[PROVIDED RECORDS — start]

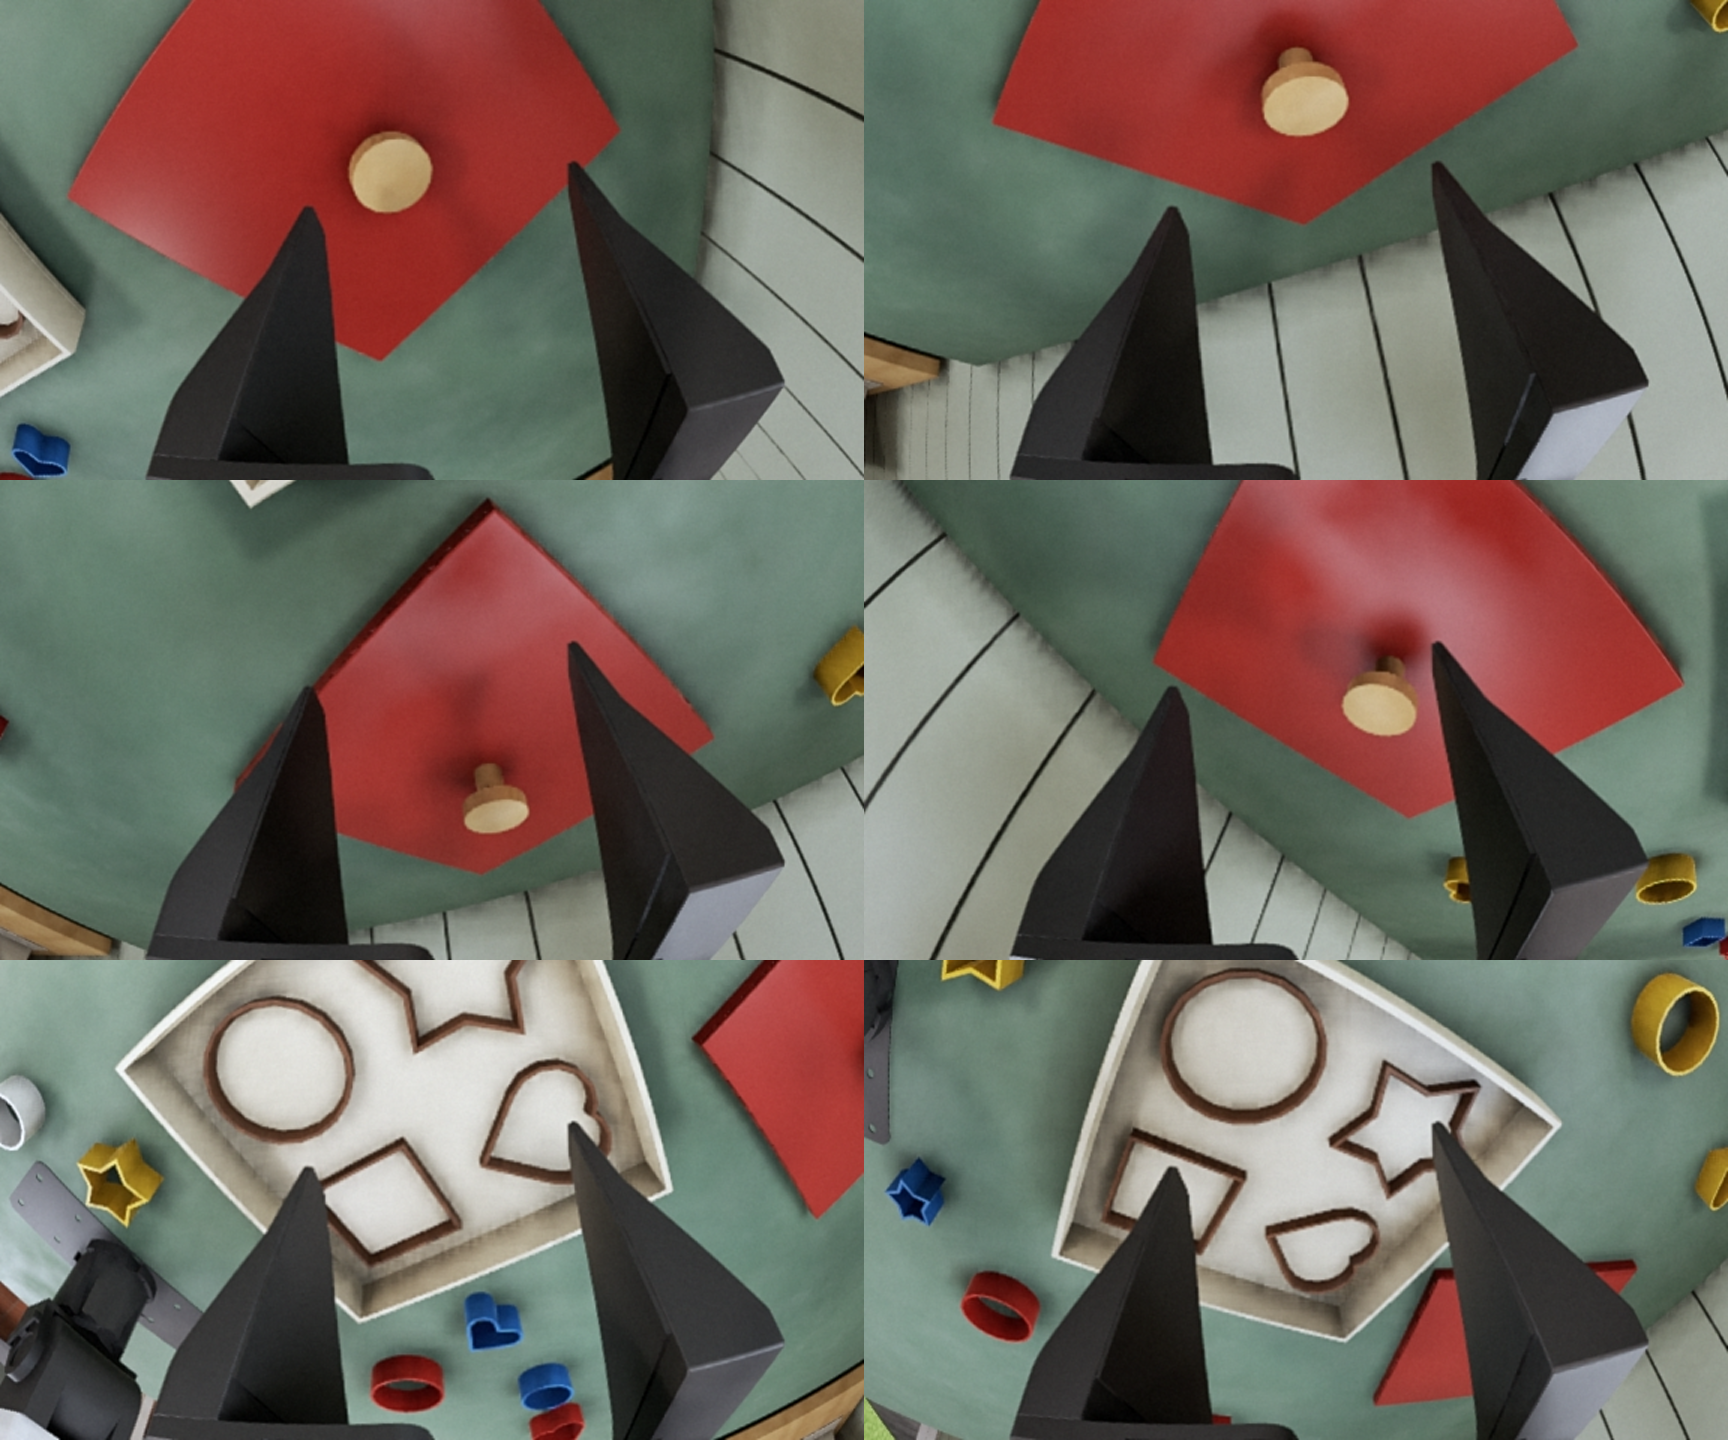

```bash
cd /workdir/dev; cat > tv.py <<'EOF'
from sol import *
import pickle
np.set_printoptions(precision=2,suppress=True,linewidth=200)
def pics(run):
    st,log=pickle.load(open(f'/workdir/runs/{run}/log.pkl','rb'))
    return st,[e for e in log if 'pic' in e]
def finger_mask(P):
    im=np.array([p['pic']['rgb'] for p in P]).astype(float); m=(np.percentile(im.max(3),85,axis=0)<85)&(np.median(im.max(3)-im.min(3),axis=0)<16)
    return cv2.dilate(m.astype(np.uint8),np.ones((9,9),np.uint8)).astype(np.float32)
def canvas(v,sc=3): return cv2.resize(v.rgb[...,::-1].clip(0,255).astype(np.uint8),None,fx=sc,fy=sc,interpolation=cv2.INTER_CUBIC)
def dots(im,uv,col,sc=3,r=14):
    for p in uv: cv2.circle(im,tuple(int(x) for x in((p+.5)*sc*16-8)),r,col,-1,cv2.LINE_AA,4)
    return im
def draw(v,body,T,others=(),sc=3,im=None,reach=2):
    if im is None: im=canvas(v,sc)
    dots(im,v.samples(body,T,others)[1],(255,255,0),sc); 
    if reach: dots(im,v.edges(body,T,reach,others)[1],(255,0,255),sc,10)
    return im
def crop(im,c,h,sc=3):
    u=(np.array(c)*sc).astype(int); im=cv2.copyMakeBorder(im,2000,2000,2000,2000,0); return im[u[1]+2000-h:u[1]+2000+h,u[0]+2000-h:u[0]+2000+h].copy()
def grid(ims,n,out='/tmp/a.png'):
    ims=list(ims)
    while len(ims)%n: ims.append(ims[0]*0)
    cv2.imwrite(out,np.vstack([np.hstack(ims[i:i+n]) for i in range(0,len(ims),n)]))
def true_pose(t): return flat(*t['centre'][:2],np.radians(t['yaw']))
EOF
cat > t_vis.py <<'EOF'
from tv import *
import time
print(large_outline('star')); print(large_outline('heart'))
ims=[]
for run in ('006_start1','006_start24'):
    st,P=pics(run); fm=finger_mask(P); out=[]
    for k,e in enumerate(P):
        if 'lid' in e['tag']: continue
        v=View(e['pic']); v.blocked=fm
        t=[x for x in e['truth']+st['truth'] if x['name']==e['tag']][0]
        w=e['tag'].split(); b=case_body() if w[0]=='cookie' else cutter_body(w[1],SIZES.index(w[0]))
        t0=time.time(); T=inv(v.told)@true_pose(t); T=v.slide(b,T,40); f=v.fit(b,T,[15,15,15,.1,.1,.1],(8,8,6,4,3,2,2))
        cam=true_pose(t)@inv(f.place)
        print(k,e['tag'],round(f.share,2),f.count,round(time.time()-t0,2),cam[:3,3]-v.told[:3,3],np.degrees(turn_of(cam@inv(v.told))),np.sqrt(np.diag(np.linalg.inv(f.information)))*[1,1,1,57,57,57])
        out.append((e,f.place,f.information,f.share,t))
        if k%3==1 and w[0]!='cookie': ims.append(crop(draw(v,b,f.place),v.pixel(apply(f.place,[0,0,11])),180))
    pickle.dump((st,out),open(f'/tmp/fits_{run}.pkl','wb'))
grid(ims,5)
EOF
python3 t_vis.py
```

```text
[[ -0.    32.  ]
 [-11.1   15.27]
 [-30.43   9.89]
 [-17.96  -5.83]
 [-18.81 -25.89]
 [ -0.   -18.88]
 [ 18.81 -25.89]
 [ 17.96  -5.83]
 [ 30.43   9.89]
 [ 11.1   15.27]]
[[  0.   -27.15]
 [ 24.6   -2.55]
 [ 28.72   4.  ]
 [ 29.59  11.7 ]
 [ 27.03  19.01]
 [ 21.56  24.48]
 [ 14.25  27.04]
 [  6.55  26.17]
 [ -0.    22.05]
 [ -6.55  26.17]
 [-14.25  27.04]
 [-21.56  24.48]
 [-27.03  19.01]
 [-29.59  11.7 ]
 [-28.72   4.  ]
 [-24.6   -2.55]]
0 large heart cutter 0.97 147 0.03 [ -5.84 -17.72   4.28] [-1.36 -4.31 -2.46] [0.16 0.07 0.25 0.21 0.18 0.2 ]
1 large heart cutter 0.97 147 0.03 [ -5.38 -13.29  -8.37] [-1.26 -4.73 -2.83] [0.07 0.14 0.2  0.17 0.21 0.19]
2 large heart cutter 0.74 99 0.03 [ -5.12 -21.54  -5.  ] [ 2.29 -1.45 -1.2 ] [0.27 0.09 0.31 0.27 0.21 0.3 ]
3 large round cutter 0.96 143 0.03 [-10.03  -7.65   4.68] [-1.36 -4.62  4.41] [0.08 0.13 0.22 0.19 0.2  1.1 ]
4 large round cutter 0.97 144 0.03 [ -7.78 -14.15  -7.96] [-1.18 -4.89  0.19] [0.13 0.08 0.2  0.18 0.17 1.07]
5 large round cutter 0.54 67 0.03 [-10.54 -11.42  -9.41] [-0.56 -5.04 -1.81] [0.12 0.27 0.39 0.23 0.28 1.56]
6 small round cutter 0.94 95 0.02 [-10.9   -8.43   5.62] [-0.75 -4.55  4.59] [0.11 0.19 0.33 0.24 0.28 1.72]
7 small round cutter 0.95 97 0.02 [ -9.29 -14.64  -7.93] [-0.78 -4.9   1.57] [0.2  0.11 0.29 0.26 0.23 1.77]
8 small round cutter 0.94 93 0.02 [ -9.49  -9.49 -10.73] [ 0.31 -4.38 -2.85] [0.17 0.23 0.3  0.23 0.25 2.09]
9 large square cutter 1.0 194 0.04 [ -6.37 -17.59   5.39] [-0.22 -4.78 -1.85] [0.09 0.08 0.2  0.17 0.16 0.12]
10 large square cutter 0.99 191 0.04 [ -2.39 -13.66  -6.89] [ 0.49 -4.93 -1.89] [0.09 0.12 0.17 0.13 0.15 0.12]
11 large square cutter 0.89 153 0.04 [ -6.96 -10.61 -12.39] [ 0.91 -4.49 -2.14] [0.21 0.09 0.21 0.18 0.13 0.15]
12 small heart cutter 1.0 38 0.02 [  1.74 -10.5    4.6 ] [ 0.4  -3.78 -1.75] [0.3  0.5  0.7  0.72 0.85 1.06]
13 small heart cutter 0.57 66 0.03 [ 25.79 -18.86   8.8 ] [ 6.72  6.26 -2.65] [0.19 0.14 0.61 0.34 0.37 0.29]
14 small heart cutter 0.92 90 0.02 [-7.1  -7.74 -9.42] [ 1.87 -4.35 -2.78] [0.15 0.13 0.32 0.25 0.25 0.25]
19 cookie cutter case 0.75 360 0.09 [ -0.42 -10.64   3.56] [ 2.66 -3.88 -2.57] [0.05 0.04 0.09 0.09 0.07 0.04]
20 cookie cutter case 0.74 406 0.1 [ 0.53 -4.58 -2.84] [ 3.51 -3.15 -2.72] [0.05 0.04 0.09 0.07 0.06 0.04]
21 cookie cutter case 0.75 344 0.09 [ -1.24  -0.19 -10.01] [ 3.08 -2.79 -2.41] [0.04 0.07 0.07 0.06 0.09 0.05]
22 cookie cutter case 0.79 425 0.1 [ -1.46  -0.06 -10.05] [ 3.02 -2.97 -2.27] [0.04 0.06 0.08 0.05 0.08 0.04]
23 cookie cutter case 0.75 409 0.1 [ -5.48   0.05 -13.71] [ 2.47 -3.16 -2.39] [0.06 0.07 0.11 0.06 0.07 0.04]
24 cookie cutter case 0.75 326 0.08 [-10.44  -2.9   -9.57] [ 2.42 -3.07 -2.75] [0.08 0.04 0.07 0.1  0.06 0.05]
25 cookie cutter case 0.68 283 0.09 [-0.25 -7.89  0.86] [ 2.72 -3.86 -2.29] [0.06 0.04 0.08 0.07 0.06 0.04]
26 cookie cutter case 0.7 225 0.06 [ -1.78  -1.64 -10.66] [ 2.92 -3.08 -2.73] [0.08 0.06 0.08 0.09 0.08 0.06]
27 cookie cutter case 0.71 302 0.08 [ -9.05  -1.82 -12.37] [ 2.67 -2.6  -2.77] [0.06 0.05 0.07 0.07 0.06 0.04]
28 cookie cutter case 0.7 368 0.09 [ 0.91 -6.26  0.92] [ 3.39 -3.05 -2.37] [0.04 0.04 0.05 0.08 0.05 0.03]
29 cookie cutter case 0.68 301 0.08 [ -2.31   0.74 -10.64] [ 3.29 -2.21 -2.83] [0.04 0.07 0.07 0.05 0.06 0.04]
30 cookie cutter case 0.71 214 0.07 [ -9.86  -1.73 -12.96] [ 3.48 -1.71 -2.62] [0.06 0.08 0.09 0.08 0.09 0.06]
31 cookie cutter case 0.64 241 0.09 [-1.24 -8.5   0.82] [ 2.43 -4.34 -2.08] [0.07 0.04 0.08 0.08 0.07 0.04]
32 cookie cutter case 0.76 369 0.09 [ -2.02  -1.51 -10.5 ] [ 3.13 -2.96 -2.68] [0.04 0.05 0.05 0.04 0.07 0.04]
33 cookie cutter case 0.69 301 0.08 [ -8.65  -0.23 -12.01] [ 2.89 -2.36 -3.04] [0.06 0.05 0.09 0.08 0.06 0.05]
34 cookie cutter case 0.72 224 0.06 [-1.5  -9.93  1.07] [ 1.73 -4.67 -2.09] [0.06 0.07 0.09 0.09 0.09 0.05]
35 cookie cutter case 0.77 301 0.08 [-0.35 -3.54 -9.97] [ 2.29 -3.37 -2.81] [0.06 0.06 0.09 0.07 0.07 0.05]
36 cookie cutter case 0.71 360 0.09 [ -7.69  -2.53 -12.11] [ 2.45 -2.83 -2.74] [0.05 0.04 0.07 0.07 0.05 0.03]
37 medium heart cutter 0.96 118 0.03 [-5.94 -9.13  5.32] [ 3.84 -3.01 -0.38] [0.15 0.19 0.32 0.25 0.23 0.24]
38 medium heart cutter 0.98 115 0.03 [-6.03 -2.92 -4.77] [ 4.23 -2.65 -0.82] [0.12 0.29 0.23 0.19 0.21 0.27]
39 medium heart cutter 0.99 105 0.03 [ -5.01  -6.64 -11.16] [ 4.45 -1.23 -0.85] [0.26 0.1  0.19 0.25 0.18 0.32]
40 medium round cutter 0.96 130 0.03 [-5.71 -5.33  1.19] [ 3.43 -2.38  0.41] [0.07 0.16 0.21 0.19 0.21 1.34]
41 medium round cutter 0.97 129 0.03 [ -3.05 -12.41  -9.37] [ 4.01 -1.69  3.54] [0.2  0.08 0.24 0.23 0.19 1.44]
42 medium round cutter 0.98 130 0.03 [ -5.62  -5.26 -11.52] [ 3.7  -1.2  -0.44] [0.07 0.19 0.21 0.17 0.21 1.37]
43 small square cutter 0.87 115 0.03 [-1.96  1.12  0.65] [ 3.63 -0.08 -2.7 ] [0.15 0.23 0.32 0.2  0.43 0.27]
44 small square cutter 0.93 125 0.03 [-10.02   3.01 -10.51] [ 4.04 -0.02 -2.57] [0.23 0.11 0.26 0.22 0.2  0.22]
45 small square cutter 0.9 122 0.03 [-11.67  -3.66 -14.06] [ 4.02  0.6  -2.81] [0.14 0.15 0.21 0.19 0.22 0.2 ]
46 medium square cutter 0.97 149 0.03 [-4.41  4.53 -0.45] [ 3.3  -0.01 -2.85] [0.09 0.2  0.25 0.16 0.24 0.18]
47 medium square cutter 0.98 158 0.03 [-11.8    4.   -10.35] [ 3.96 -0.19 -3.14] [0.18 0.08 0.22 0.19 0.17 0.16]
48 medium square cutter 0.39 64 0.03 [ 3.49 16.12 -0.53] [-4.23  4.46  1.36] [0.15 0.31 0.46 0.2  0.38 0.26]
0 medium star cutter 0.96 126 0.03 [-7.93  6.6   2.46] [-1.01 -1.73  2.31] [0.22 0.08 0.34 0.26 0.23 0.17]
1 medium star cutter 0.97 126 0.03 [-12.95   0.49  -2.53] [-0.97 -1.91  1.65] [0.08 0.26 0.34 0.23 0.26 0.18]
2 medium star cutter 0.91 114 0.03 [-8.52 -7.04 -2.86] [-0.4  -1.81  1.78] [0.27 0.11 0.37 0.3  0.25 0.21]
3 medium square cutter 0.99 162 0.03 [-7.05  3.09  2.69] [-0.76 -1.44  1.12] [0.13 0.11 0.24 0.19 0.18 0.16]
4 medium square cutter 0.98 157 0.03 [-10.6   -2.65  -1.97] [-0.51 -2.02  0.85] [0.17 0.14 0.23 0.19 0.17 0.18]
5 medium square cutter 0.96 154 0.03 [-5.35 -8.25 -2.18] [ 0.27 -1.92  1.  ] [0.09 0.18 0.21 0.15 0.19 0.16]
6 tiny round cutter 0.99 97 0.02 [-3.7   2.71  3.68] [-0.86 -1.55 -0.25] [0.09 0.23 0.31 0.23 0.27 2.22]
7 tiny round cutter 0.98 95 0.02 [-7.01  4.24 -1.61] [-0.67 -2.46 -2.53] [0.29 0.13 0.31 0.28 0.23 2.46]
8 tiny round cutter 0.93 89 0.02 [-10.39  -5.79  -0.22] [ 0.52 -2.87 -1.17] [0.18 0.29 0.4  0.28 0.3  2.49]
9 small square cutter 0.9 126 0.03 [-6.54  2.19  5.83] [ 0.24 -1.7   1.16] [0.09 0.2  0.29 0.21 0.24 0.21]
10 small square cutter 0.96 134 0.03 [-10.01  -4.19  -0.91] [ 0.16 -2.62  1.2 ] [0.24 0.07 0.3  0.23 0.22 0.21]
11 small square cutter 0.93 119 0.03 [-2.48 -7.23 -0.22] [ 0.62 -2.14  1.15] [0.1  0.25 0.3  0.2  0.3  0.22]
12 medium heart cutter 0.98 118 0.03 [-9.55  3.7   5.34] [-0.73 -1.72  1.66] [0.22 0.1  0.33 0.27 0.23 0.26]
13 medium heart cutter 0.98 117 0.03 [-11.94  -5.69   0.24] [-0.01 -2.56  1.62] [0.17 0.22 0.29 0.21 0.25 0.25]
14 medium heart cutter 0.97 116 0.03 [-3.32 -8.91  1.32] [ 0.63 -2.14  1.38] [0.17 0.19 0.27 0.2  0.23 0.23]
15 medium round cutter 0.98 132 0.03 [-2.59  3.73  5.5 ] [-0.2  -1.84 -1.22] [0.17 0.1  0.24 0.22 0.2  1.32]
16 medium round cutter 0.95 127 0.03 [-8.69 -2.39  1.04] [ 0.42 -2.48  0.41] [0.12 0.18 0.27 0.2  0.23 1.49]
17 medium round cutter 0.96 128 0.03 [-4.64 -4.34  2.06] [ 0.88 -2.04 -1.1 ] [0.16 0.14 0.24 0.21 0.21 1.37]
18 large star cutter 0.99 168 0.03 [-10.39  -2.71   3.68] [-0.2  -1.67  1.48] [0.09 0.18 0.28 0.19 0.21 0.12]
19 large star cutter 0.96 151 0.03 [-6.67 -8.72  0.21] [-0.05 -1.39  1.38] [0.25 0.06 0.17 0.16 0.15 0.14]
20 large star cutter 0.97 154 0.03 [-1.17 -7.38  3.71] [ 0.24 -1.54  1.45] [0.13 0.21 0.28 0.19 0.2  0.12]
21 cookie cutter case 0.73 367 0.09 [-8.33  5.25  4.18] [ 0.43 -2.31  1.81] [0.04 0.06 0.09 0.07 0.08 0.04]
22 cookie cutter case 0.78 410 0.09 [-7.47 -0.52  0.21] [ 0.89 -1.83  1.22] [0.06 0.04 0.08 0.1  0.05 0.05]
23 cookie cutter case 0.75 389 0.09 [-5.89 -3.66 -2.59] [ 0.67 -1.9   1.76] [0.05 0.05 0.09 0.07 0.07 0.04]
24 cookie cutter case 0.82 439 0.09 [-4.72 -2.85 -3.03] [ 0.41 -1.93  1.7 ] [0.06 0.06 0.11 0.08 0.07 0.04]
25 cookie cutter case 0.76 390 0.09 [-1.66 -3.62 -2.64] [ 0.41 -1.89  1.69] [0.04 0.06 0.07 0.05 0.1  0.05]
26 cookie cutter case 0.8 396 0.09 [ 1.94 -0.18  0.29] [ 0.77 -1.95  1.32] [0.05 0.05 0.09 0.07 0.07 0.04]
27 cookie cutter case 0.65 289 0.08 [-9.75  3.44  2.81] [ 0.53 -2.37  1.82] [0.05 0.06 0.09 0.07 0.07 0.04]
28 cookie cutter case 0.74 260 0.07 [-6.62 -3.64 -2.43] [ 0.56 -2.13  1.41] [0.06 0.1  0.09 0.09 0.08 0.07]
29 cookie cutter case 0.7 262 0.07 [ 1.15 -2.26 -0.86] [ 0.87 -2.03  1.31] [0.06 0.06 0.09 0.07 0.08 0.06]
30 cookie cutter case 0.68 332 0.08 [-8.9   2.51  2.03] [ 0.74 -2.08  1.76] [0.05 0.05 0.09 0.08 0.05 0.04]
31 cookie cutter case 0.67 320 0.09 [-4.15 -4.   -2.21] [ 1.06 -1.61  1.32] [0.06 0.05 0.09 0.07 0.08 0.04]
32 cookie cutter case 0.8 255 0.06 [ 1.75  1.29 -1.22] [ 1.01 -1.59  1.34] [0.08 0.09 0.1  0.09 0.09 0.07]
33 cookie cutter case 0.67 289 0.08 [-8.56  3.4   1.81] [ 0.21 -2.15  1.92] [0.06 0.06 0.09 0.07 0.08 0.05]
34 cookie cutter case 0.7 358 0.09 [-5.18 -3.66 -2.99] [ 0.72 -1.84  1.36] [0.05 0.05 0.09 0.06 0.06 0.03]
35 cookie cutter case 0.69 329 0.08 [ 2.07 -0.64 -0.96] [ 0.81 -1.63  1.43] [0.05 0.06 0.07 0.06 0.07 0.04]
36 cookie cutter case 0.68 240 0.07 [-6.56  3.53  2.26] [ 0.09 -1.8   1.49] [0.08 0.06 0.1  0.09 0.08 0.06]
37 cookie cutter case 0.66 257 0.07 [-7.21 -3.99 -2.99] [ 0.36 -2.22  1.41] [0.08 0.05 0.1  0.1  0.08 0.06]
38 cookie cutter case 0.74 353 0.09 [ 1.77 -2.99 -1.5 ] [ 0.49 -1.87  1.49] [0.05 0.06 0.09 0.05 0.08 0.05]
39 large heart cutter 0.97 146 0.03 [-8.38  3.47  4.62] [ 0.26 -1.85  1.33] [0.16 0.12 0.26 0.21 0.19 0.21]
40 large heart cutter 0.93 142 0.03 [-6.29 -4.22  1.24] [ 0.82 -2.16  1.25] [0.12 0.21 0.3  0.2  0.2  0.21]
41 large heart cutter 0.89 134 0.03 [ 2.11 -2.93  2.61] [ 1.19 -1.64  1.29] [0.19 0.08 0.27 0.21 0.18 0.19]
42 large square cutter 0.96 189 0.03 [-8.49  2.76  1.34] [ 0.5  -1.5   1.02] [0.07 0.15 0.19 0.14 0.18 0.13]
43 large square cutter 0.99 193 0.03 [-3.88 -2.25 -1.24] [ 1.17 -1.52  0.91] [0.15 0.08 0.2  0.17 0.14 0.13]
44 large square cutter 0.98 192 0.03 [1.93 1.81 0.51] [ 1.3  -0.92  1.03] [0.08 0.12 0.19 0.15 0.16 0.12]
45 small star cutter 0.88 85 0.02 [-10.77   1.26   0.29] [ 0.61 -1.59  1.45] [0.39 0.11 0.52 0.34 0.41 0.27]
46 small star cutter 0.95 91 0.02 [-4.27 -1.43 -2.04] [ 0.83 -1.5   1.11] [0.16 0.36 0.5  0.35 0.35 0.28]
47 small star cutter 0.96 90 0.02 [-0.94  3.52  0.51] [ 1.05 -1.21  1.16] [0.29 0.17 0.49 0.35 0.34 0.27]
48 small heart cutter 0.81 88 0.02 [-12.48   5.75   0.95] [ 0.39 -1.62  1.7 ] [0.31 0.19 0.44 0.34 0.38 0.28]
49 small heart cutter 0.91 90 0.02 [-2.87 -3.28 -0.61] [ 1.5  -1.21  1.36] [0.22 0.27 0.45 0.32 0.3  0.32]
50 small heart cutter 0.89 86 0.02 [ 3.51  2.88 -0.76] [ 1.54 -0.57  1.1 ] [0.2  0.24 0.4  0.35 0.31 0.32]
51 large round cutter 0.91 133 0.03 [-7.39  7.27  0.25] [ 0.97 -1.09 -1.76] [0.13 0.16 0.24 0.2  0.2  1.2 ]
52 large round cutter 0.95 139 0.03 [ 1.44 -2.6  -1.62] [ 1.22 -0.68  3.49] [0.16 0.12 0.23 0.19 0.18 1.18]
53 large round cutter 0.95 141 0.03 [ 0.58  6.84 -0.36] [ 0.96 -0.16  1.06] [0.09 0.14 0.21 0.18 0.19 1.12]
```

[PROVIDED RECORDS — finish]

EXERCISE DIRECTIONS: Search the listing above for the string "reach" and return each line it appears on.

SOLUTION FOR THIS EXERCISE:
def draw(v,body,T,others=(),sc=3,im=None,reach=2):
    if reach: dots(im,v.edges(body,T,reach,others)[1],(255,0,255),sc,10)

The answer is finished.